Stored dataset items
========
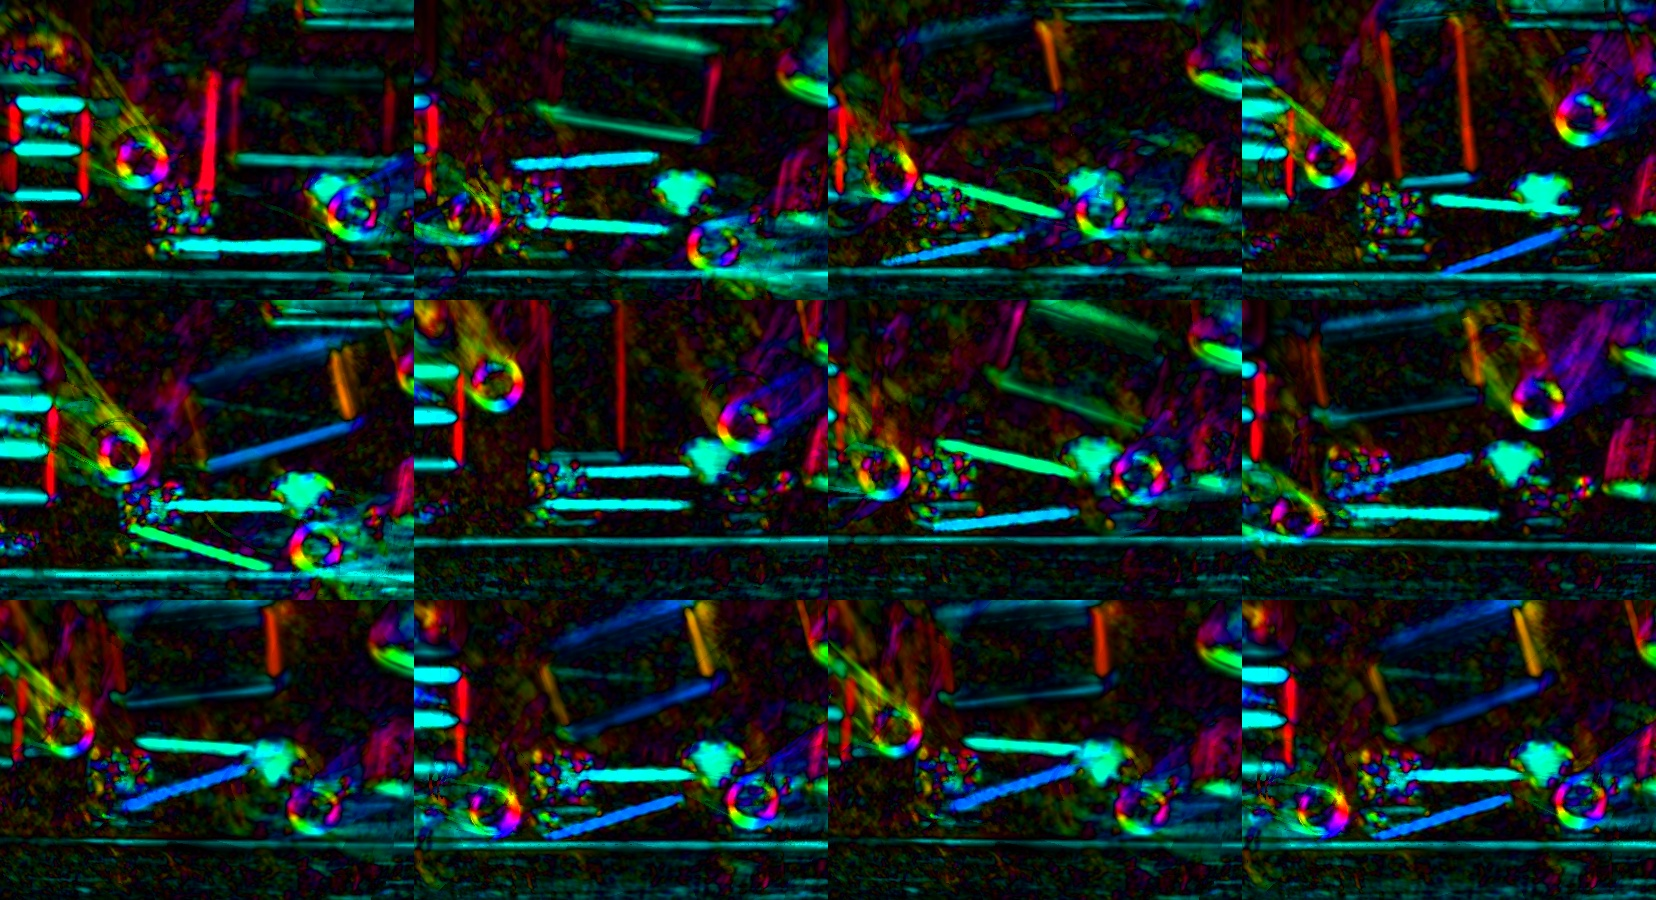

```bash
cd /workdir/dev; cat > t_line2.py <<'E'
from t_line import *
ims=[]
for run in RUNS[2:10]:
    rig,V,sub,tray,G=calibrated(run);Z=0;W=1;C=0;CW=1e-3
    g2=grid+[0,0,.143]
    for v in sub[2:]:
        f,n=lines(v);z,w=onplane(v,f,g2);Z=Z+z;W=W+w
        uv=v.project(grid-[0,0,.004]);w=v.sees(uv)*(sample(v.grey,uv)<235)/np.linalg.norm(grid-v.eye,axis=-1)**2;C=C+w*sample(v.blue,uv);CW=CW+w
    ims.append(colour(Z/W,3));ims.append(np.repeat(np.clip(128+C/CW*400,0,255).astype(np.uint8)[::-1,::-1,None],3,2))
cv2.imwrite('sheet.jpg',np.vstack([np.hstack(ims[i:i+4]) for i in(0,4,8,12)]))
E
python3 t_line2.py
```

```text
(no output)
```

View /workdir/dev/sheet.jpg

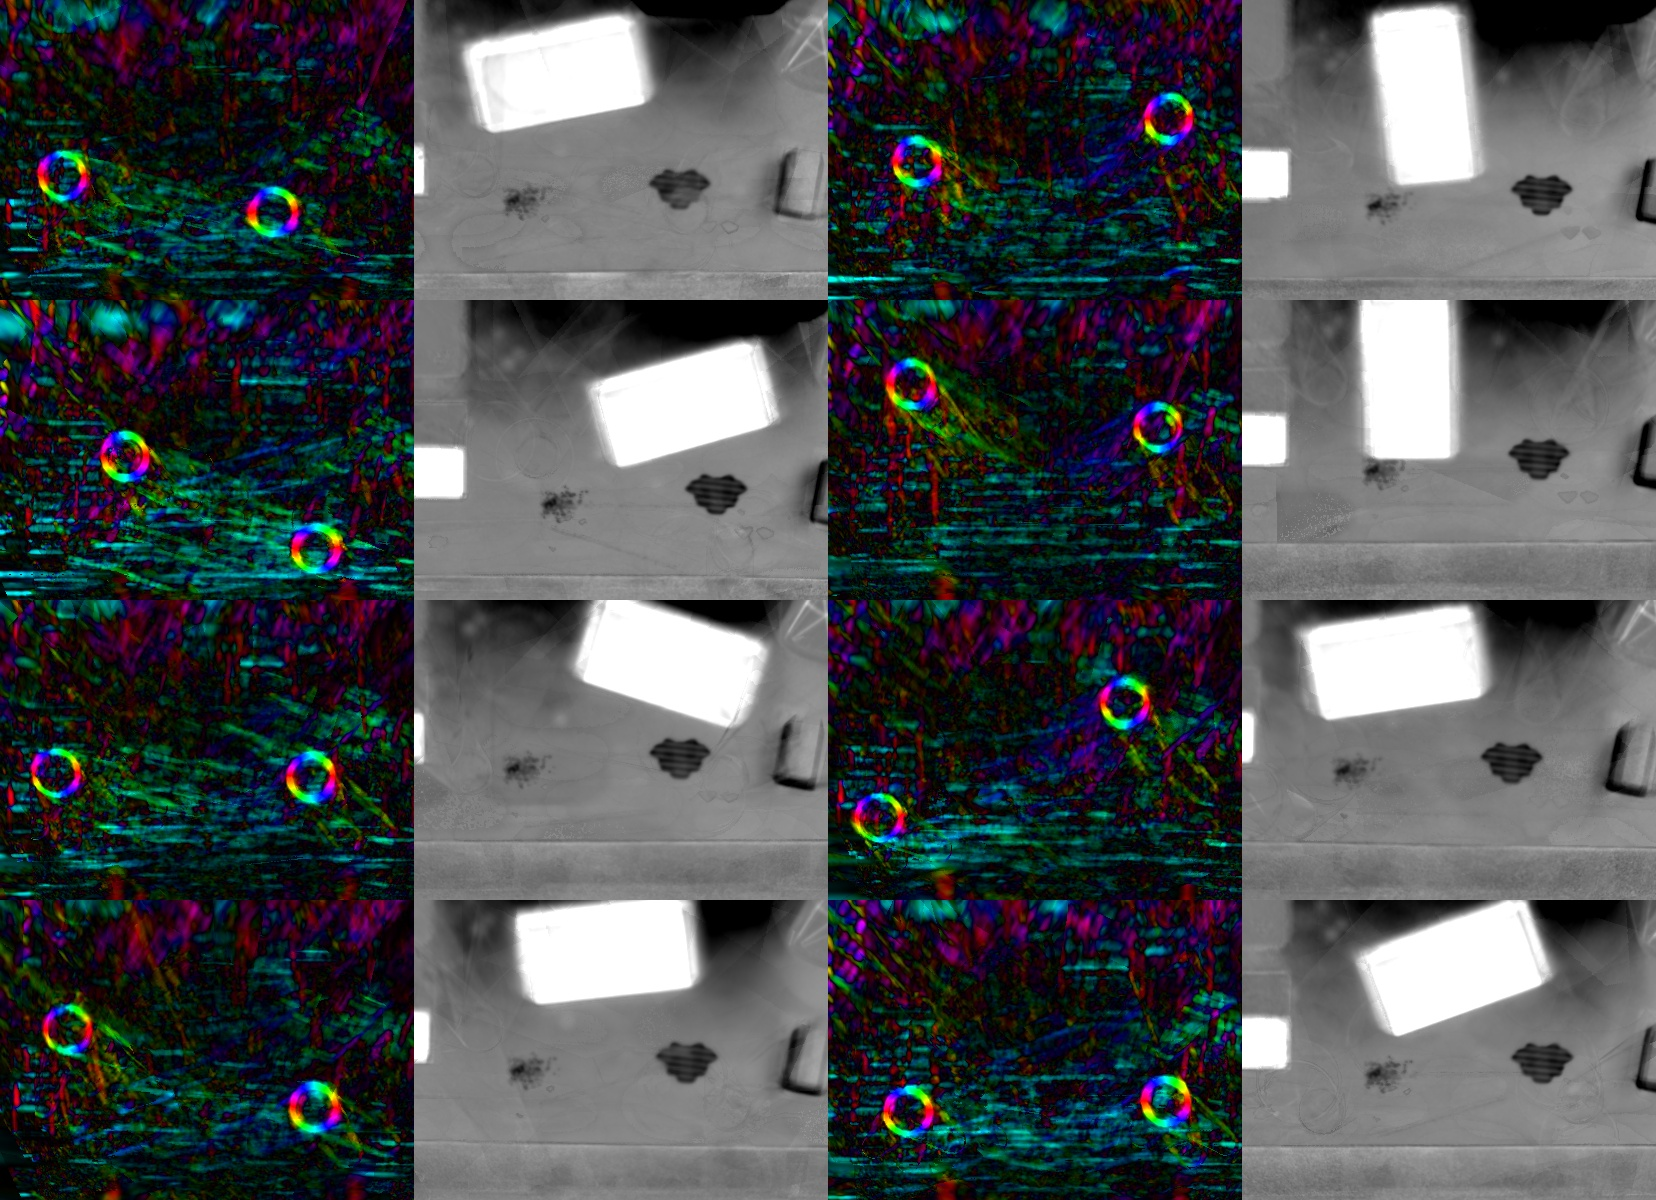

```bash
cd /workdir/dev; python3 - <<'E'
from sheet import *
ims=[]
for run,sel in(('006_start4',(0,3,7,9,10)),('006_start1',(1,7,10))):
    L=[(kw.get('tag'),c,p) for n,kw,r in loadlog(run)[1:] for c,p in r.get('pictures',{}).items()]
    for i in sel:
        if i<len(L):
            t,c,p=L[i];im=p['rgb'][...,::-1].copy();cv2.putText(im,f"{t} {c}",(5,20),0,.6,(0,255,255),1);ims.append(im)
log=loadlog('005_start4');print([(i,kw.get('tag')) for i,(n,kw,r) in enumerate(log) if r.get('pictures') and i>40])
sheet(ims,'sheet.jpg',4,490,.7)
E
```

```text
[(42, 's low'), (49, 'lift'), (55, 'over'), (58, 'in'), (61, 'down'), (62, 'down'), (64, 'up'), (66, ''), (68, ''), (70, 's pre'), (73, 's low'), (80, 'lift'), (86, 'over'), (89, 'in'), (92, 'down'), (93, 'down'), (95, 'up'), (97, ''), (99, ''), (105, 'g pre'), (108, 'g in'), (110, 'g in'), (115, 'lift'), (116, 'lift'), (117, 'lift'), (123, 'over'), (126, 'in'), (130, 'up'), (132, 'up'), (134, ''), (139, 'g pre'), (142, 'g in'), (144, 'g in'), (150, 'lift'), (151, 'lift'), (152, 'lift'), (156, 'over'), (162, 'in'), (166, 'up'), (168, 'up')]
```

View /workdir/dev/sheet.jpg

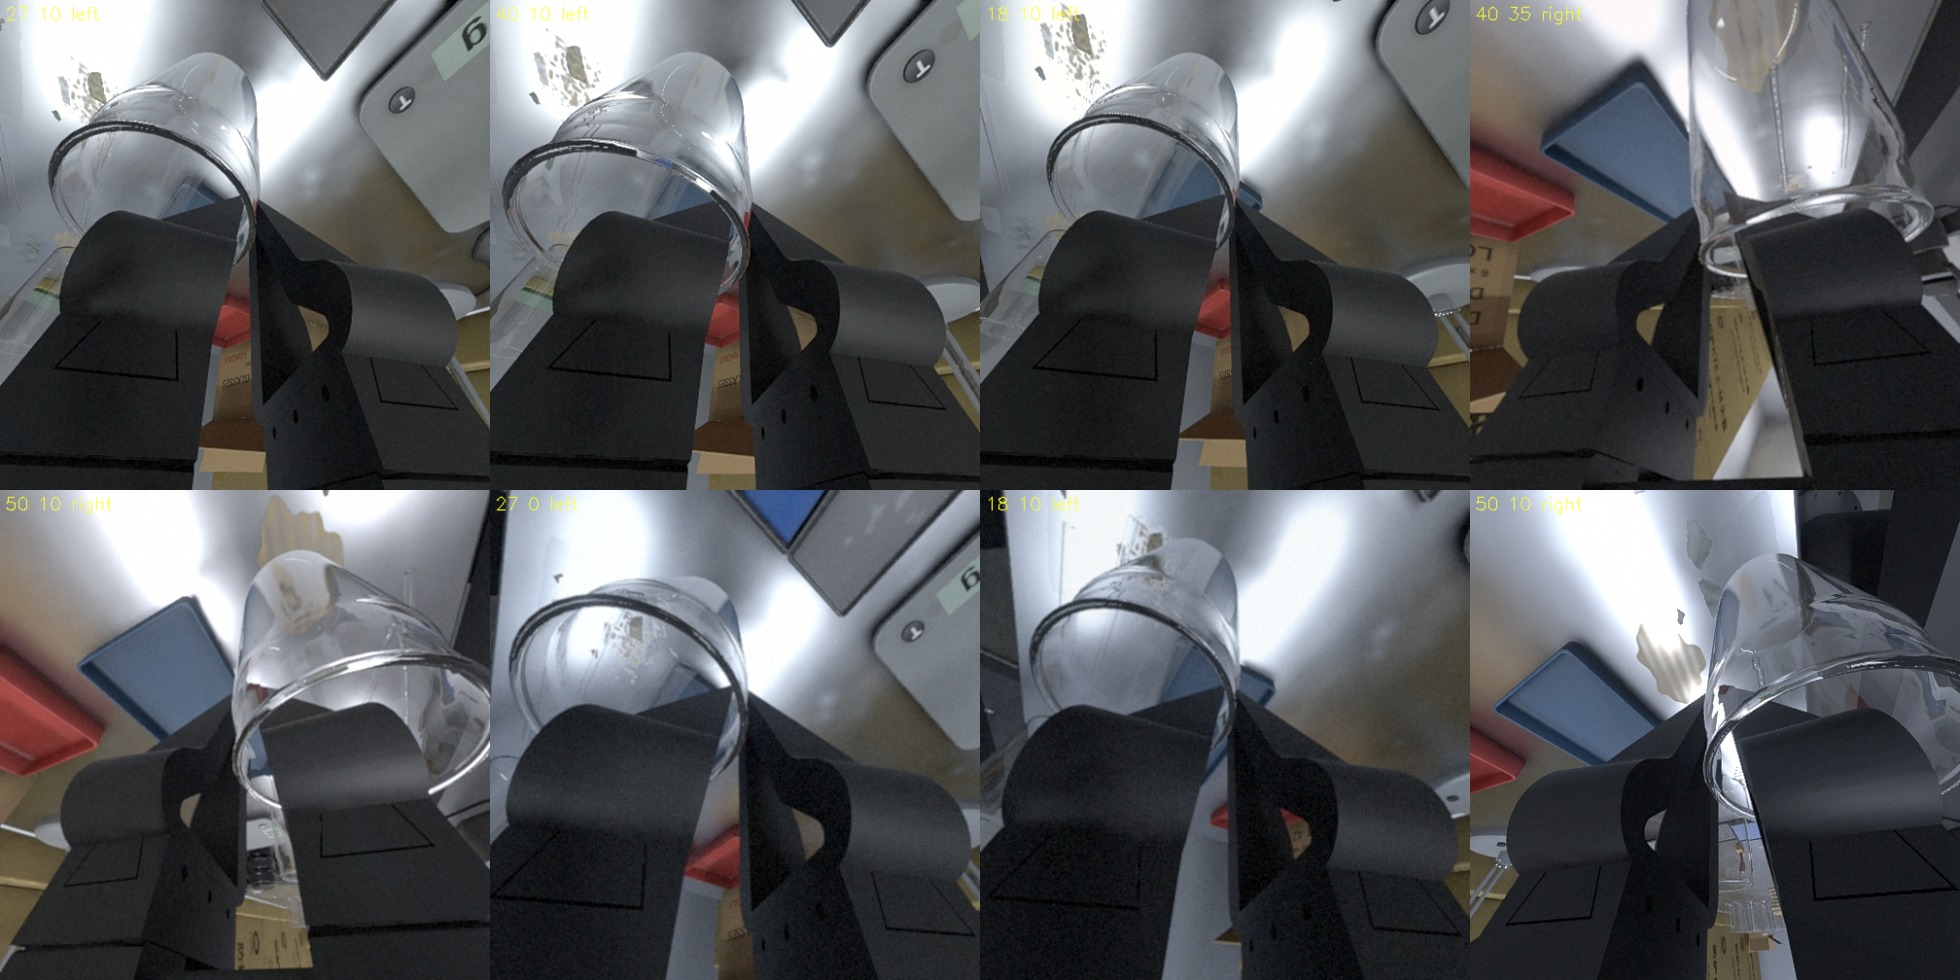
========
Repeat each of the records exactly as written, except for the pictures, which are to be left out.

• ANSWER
```bash
cd /workdir/dev; cat > t_line2.py <<'E'
from t_line import *
ims=[]
for run in RUNS[2:10]:
    rig,V,sub,tray,G=calibrated(run);Z=0;W=1;C=0;CW=1e-3
    g2=grid+[0,0,.143]
    for v in sub[2:]:
        f,n=lines(v);z,w=onplane(v,f,g2);Z=Z+z;W=W+w
        uv=v.project(grid-[0,0,.004]);w=v.sees(uv)*(sample(v.grey,uv)<235)/np.linalg.norm(grid-v.eye,axis=-1)**2;C=C+w*sample(v.blue,uv);CW=CW+w
    ims.append(colour(Z/W,3));ims.append(np.repeat(np.clip(128+C/CW*400,0,255).astype(np.uint8)[::-1,::-1,None],3,2))
cv2.imwrite('sheet.jpg',np.vstack([np.hstack(ims[i:i+4]) for i in(0,4,8,12)]))
E
python3 t_line2.py
```

```text
(no output)
```

View /workdir/dev/sheet.jpg


```bash
cd /workdir/dev; python3 - <<'E'
from sheet import *
ims=[]
for run,sel in(('006_start4',(0,3,7,9,10)),('006_start1',(1,7,10))):
    L=[(kw.get('tag'),c,p) for n,kw,r in loadlog(run)[1:] for c,p in r.get('pictures',{}).items()]
    for i in sel:
        if i<len(L):
            t,c,p=L[i];im=p['rgb'][...,::-1].copy();cv2.putText(im,f"{t} {c}",(5,20),0,.6,(0,255,255),1);ims.append(im)
log=loadlog('005_start4');print([(i,kw.get('tag')) for i,(n,kw,r) in enumerate(log) if r.get('pictures') and i>40])
sheet(ims,'sheet.jpg',4,490,.7)
E
```

```text
[(42, 's low'), (49, 'lift'), (55, 'over'), (58, 'in'), (61, 'down'), (62, 'down'), (64, 'up'), (66, ''), (68, ''), (70, 's pre'), (73, 's low'), (80, 'lift'), (86, 'over'), (89, 'in'), (92, 'down'), (93, 'down'), (95, 'up'), (97, ''), (99, ''), (105, 'g pre'), (108, 'g in'), (110, 'g in'), (115, 'lift'), (116, 'lift'), (117, 'lift'), (123, 'over'), (126, 'in'), (130, 'up'), (132, 'up'), (134, ''), (139, 'g pre'), (142, 'g in'), (144, 'g in'), (150, 'lift'), (151, 'lift'), (152, 'lift'), (156, 'over'), (162, 'in'), (166, 'up'), (168, 'up')]
```

View /workdir/dev/sheet.jpg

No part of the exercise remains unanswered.